The magician then turns to the not easily amused volunteer and says, “I want you to open my wallet and you’ll find a lottery ticket in there. Please read the numbers on it.” He does and reads 16, 32, 09, 43, 11, and he starts to lose his mind at this point. “No way,” he exclaims with a bit more colorful language than that. “14!” The room erupts in laughter and cheer. In an interview after the show, the magician said, “I want you to see that volunteer’s face. I want you to see his joy. It’s a kind of joy that reminds you that what you mistook for dull, uninspired doubt a moment before was just the weight of worry, pain, anxiety, and, even if for only a moment, his face shining without that weight is extraordinary.”

Friends, there is a world of difference between not knowing how something is done versus knowing that it cannot be done. I cannot explain how the Resurrection happened, but I can tell you that the empty tomb is full of possibility. Beloved, we become the story we believe.
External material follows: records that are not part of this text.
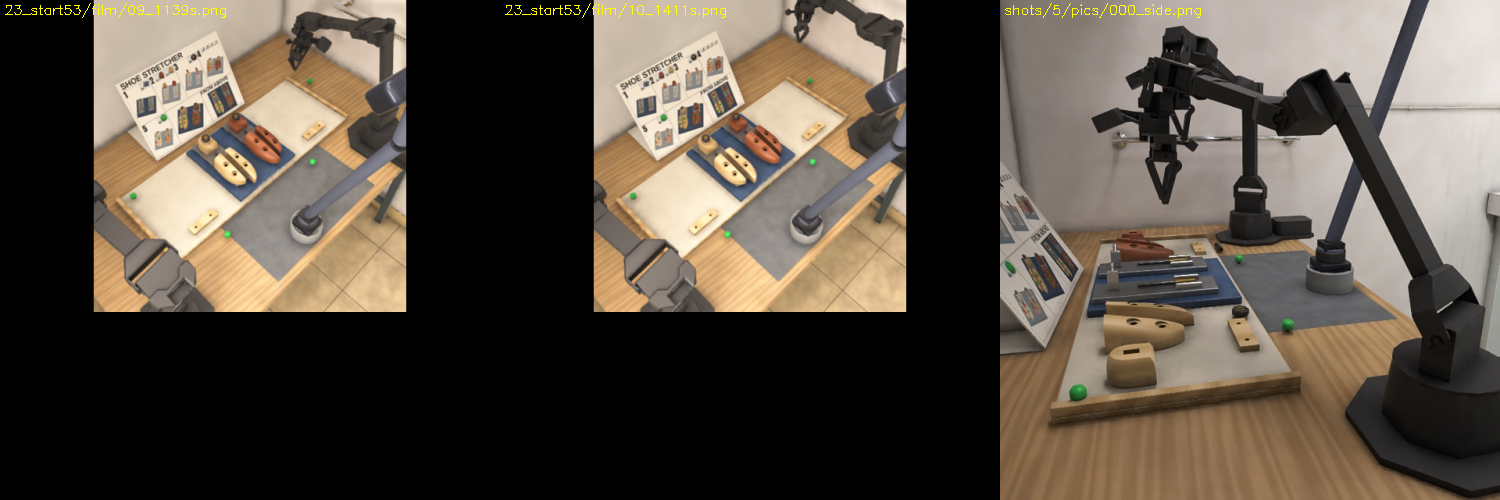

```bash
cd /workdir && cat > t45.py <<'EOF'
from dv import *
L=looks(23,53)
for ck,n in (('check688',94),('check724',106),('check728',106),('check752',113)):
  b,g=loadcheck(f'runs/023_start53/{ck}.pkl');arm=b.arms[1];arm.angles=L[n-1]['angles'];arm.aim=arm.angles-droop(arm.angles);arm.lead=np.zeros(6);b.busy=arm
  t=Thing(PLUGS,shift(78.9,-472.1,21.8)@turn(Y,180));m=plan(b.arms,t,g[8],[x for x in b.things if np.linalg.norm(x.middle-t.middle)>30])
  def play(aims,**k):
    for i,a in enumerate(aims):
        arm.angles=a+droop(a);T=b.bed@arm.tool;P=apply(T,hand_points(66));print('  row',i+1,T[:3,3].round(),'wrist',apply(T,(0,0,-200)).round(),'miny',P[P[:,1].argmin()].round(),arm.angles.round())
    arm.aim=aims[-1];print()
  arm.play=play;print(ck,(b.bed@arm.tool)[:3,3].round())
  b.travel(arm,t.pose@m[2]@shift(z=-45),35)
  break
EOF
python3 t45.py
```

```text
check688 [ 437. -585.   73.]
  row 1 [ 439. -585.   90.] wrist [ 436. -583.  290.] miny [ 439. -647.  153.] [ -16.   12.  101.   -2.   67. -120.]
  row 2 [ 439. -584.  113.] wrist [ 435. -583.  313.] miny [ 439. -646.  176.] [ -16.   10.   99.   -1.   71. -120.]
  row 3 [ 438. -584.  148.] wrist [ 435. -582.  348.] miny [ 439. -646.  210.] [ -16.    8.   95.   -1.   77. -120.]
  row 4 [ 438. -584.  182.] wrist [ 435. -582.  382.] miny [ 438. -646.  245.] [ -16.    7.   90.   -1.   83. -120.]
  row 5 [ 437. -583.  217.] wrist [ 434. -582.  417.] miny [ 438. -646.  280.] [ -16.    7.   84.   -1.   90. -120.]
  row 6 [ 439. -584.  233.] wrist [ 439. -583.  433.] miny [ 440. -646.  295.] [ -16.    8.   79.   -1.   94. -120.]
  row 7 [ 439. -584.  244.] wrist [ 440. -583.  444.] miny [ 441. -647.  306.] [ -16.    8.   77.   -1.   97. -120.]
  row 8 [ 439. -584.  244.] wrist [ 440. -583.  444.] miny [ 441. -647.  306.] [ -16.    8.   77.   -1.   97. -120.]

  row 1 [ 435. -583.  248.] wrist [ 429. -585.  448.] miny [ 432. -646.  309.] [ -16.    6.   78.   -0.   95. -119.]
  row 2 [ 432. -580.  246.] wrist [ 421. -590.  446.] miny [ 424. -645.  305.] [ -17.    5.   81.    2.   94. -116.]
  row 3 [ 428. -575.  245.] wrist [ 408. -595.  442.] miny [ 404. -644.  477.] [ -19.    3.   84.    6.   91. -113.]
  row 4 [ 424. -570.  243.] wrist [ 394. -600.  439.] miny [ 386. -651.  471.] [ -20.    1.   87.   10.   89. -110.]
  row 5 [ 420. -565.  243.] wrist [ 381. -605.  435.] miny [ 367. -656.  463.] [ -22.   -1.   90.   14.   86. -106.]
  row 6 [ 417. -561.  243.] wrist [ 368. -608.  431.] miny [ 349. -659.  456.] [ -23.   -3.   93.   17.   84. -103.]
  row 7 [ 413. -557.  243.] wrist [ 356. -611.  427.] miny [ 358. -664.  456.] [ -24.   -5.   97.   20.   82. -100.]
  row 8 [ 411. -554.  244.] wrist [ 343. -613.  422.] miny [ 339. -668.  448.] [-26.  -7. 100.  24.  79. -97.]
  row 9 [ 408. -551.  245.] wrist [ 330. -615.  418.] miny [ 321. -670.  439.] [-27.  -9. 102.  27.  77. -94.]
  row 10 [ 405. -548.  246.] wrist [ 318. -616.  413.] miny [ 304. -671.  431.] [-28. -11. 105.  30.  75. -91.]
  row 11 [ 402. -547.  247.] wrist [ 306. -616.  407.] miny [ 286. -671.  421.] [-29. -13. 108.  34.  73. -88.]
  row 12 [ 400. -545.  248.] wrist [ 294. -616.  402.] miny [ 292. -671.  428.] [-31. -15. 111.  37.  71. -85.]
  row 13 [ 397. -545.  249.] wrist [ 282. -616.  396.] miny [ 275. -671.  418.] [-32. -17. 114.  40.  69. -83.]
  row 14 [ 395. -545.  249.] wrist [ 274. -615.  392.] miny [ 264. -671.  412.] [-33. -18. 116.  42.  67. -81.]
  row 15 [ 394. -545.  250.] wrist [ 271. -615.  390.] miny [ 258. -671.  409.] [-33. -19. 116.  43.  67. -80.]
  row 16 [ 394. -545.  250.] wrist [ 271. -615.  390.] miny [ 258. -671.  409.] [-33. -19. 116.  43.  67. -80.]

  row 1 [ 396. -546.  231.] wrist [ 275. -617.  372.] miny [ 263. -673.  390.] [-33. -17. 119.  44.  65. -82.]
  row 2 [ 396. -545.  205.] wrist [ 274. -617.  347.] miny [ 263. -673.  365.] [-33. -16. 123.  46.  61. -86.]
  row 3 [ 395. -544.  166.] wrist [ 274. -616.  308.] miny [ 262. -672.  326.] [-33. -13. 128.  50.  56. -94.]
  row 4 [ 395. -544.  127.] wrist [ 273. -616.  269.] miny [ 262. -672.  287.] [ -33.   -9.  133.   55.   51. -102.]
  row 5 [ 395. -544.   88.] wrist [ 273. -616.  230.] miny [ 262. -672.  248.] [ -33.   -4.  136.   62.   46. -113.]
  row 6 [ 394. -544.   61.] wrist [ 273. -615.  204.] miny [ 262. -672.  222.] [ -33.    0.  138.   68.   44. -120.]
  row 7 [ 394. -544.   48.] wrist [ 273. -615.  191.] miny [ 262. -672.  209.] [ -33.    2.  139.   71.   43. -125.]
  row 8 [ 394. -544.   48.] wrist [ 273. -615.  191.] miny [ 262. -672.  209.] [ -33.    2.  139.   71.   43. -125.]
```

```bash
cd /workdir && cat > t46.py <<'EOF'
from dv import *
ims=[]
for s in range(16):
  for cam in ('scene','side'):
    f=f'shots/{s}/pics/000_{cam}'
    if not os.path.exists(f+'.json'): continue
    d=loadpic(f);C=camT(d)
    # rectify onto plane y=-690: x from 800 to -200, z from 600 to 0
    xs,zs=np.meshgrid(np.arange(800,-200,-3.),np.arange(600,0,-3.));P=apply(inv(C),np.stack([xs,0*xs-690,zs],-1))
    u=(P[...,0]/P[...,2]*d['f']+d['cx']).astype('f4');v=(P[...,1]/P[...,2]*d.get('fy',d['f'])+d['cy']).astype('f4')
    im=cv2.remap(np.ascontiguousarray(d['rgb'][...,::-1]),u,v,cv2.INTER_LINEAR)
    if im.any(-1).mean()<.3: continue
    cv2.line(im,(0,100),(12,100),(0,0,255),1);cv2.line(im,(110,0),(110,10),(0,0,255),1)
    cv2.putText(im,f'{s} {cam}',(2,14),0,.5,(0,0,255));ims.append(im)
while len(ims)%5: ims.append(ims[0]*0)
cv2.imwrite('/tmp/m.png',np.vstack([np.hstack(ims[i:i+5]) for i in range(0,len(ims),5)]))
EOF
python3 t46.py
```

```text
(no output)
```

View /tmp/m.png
For Mary Magdalene, what brought her into the story of Easter was Jesus, our Good Shepherd, calling her by name. If you’ll close your eyes for a moment – I want you to imagine being in a garden and hearing Jesus call your name. Jesus is calling you into the story of the new and Resurrected creation.
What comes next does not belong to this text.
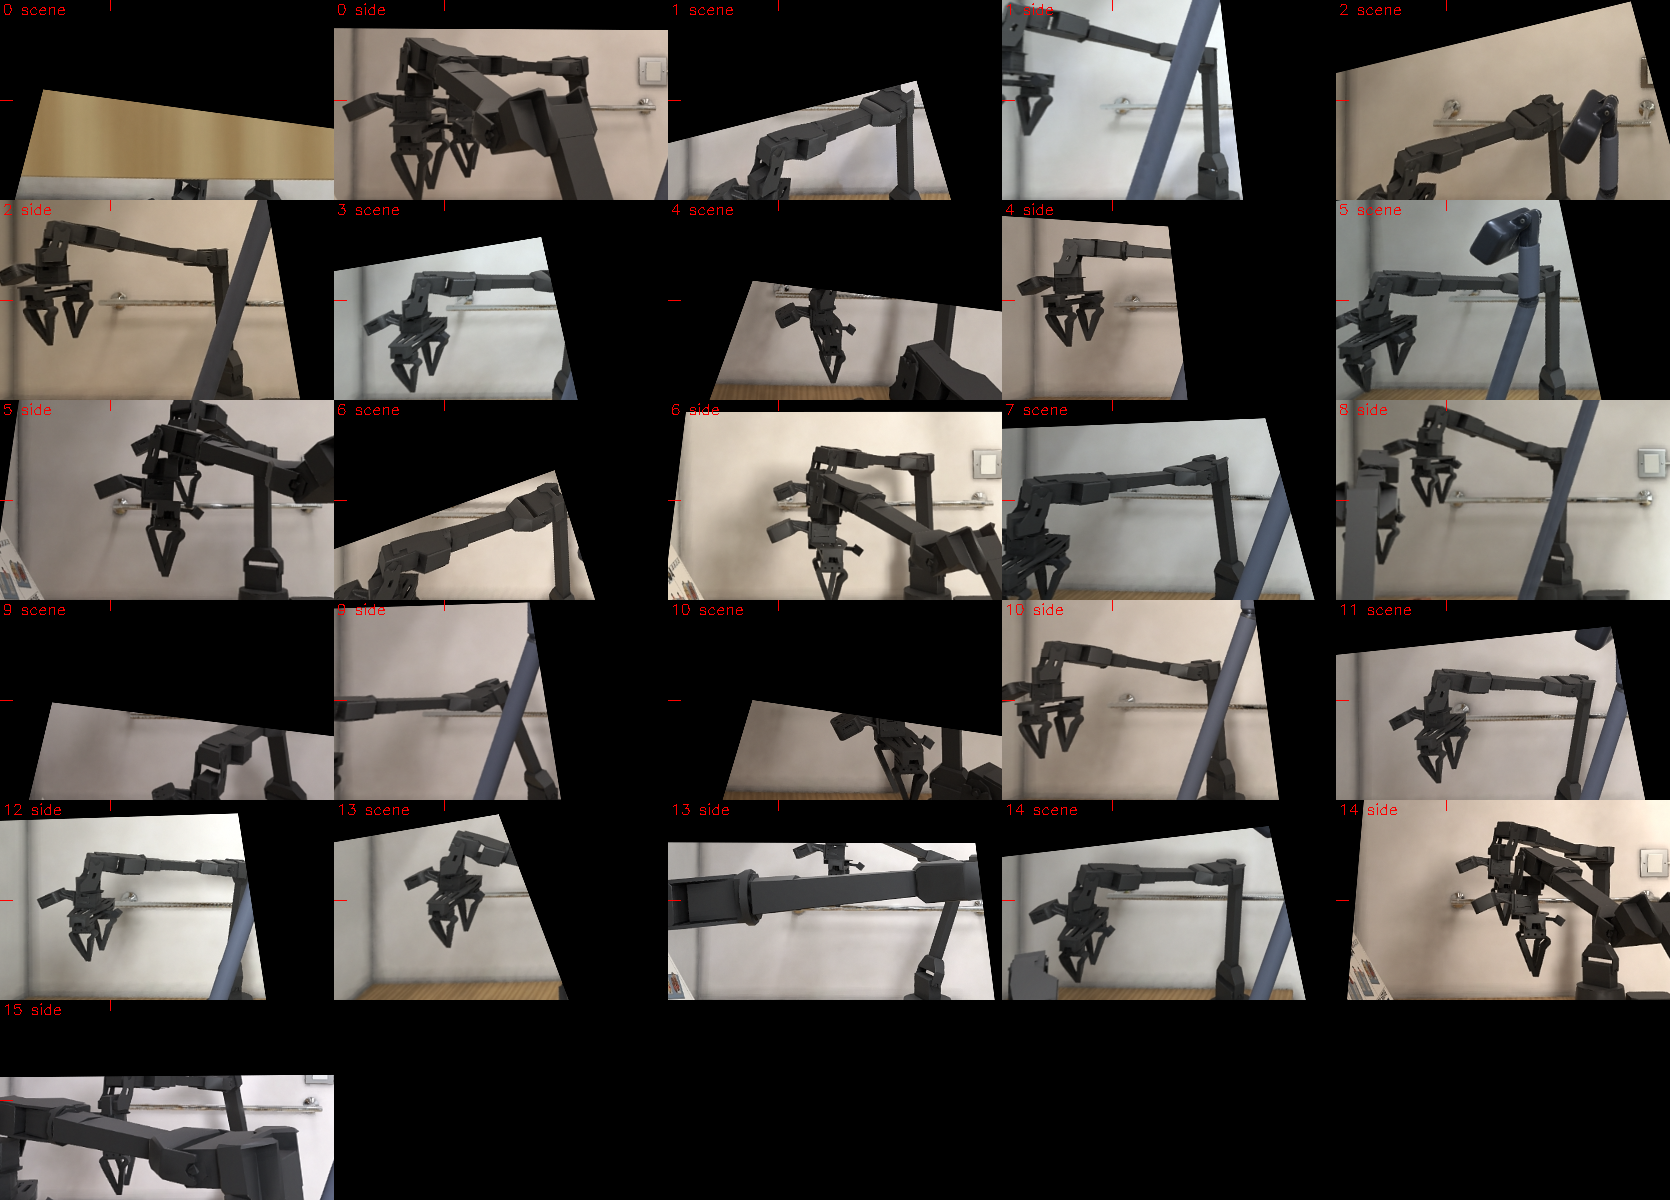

A Disney Imagineer has said “When we see magic, when something happens that seems to be impossible, we are made to face the limits of our views, doubts, and expectations. When we encounter the seemingly impossible, we are reminded that there are things beyond what we see and take for granted. The real secret is to realize that this is not a momentary lapse. Every day, we experience the world from a restricted point of view, directed by ways of thinking that we do not realize are there.”

Easter is the invitation to open wide the throttles of our imagination. To give ourselves permission to admit that we do not know or understand all things. To live as rebels who insist that Good Friday is not the end of the story or the only one. To trust our ears when we hear Jesus call us by name and our eyes when we see beautiful and wondrous impossibilities becoming possible. When we see forgiveness, to celebrate it instead of qualifyig it. When we see hope, encouraging it instead of squashing it. When we see love, furthering it instead of being made uncomfortable by its lavishness. And when we see the Easter story, to be like Mary Magdalene and announce “I have seen the Lord!”
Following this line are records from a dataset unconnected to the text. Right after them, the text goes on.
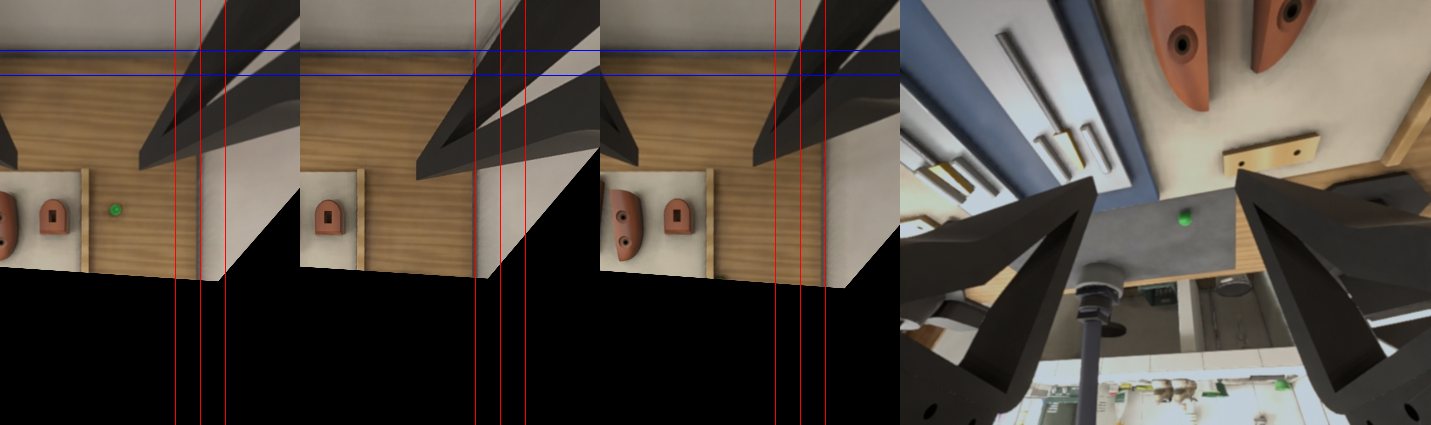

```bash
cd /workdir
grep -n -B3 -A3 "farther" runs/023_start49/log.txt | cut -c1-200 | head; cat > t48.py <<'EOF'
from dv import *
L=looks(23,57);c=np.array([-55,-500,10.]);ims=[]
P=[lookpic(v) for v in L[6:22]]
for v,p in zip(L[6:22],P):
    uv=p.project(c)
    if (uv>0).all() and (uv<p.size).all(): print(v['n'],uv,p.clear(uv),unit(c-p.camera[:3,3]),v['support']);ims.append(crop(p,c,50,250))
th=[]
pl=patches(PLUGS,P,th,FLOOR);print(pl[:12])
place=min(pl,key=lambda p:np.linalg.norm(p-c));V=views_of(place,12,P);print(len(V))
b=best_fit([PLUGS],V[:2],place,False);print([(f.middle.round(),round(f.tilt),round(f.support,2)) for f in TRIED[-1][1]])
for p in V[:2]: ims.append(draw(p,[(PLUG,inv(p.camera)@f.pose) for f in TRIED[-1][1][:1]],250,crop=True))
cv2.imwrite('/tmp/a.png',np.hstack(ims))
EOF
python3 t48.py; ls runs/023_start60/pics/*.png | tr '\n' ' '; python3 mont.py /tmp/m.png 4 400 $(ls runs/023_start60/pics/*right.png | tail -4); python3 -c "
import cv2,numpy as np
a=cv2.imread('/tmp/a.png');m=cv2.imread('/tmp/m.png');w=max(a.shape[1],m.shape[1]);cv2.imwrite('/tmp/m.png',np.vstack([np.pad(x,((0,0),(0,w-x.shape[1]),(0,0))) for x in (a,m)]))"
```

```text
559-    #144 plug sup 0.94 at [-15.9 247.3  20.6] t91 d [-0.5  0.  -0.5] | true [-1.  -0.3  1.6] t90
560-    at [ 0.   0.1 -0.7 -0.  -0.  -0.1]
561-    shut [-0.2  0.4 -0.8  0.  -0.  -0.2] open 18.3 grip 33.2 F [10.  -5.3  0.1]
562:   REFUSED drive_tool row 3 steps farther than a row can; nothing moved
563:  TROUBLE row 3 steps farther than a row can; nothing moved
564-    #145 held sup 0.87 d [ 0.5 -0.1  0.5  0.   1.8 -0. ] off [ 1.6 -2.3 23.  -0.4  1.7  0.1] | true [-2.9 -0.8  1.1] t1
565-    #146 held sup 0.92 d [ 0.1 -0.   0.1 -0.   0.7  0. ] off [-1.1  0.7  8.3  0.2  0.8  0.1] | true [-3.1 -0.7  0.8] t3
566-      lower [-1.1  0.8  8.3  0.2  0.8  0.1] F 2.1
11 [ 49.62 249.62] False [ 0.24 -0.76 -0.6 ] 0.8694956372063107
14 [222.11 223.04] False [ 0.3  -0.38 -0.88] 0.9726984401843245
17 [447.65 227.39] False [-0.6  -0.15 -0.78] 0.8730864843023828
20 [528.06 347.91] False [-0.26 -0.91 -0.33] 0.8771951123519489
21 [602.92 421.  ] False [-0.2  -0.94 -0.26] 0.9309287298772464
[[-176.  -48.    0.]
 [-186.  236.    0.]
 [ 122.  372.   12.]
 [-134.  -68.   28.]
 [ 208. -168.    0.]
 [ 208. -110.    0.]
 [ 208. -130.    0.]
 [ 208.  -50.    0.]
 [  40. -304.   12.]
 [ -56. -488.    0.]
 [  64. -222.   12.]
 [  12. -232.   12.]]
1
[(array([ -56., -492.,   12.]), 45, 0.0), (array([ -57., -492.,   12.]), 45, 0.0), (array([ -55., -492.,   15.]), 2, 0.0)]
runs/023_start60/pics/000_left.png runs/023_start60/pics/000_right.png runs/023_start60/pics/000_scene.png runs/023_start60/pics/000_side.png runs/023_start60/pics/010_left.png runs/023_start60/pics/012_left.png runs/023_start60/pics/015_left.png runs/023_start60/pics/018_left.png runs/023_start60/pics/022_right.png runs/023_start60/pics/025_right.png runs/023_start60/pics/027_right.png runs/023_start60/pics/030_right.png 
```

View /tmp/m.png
To paraphrase St. Paul’s words in Romans, “For I am convinced that neither death, nor life, nor angels, nor rulers, nor things present, nor things to come, nor powers, nor height, nor depths, nor Good Friday, nor our doubts, nor our sins, nor our mistakes, nor our could haves or should haves, nor our insecurities, nor our closed-mindedness, nor the limiting stories that we tell ourselves, nothing, nothing in all of Creation is able to separate us from the story that Jesus was raised from the tomb, that all shall be well, that we are forgiven, that there is always another story to be told, that no matter what and always, we are loved by God in Christ Jesus our Lord. Alleluia!